Быть у военного министра в проезд его чрез Москву, или отыскивать его в Воронеже – предложения, на которые я бы мог согласиться. Письмо, поданное графу Орлову братом, служило к тому, чтобы Орлов не перетолковал иначе объяснения, которое они имели на мой счет; мера эта, во всяком случае, не могла повредить делу. Я нахожу, однако же, что брат хотя и правильно объяснил мой образ мыслей, но выражения, употребленные им в письме сем, слишком усилены, то есть слишком много прилагательных, которые как будто свидетельствуют о некоторой степени искательности с моей стороны и без пользы растягивают самое содержание письма. Впрочем, если Орлов в числе людей, повредивших мне, и моих гонителей, то он может, и не показывая письма Александра государю, перетолковать по-своему весь смысл разговора их и представить образ мыслей моих в том виде, как ему захочется.

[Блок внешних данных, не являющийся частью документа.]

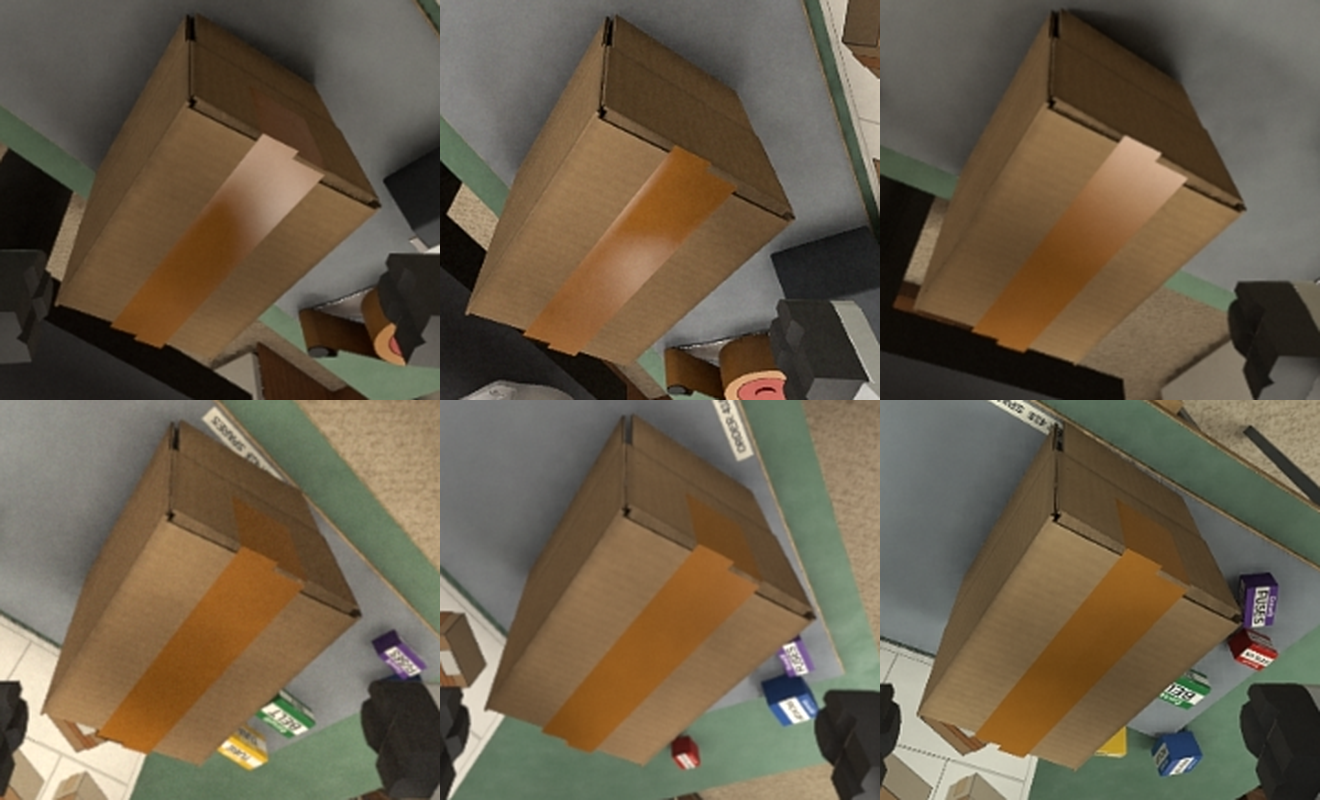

Вот продолжение сих сношений, как меня о том уведомил Александр уже по возвращении его к себе в деревню. Он был перед выездом своим из Петербурга у графа Орлова, и как разговор их обратился на мой счет, то Орлов сказал, что письмо сие косвенное, а потому и не может он пустить оное в ход. При сем брат замечает, что оно было показано.
Александр отвечал, что я ведь и не желал ничего, не прошу ничего иного, как только того, чтоб быть оправданным во мнении государя.
– Итак, я могу сказать, – продолжал Орлов, – что я получил косвенные известия, по коим брат ваш готов служить, коль скоро в нем будет надобность.
– Совершенно так, – отвечал Александр, – брат мой всегда готов служить отечеству своему и государю, коль скоро ему о том дадут знать.
Сим и кончилось. Казалось бы, что мне после того должно ожидать вызова; но как разгадать скрытные мысли Орлова и кто поручится, что он в тайне не питает на меня неудовольствия за славу, коей он через меня лишился в экспедиции 1833 года в Турции? Ибо ему недостаточно было почестей, коими он был одарен: ему нужна была молва народная и память в потомстве.
И так дело по-прежнему. Я остаюсь мирным жителем деревни и пользуюсь благами, дарованными мне Богом в уединении, доставшемся на мою долю…
После отъезда гостей мы принялись за прежний род жизни, – занятия по хозяйству, воспитание детей и чтение. Деятельность моя год от году исчезает; с прискорбием убеждаясь в том ежедневно, я стал делать над собой усилия и замечаю в себе успех: ибо начал более прежнего заниматься, что имеет прямое действие и на мои физические силы, склоняющиеся (может быть и, вероятно, от бездействия) к упадку.
Меня посетили в прошедшем месяце Суботин и Тергукасов, люди, коих знакомство мне приятно. Люблю прямоту души их, основательность и с удовольствием вижу дружеское расположение их ко мне.
Да поддержутся во мне силы одолеть губительное бездействие, поразившее меня в последние годы, бездействие, утруждающее благосостояние мое, как телесное, так и душевное и имеющее сильное влияние на благосостояние всего моего семейства.
Вчера приступил я к составлению нового каталога своей библиотеки, которая усилится книгами библиотеки покойного отца, сюда уже привезенными, но еще не разобранными. Труд сей довольно продолжительный, и для того я прежде составил проект разделения сочинений на разделы по содержанию их, что довольно мудрено, по смеси предметов, заключающихся в одном сочинении и потому, что располагая книги, сколько можно приближеннее к порядку содержащихся в них предметов, не надобно упускать из виду удобство для отыскания их по названиям. Для дела сего призвал я к себе в помощь Понсета, подпоручика конно-пионерного эскадрона, квартирующего в селе Патриаршем, и мы утвердили вчера порядок статей, в коем книги должны быть поставлены, поверив наперед названия книг во всех имеющихся у меня каталогах библиотеки, каждое порознь, против сделанного проекта, изменяя статьи и перестанавливая порядок их по мере встречающейся надобности.